Quarterly earnings results are a good time to check in on a company’s progress, especially compared to its peers in the same sector. Today we are looking at Teledyne (NYSE:TDY) and the best and worst performers in the inspection instruments industry.
Measurement and inspection instrument companies may enjoy more steady demand because products such as water meters are non-discretionary and mandated for replacement at predictable intervals. In the last decade, digitization and data collection have driven innovation in the space, leading to incremental sales. But like the broader industrials sector, measurement and inspection instrument companies are at the whim of economic cycles. Interest rates, for example, can greatly impact civil, commercial, and residential construction projects that drive demand.
The 6 inspection instruments stocks we track reported a strong Q3. As a group, revenues beat analysts’ consensus estimates by 2% while next quarter’s revenue guidance was 11.2% above.

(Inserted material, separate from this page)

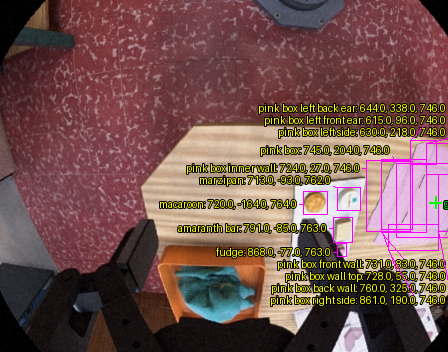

Luckily, inspection instruments stocks have performed well with share prices up 13.7% on average since the latest earnings results.
Teledyne (NYSE:TDY)
Playing a role in mapping the ocean floor as we know it today, Teledyne (NYSE:TDY) offers digital imaging and instrumentation products for various industries.Teledyne reported revenues of $1.44 billion, up 2.9% year on year. This print exceeded analysts’ expectations by 1.9%. Overall, it was a very strong quarter for the company with a solid beat of analysts’ EBITDA estimates.
“Teledyne achieved all-time record orders and sales in the third quarter,” said Robert Mehrabian, Executive Chairman.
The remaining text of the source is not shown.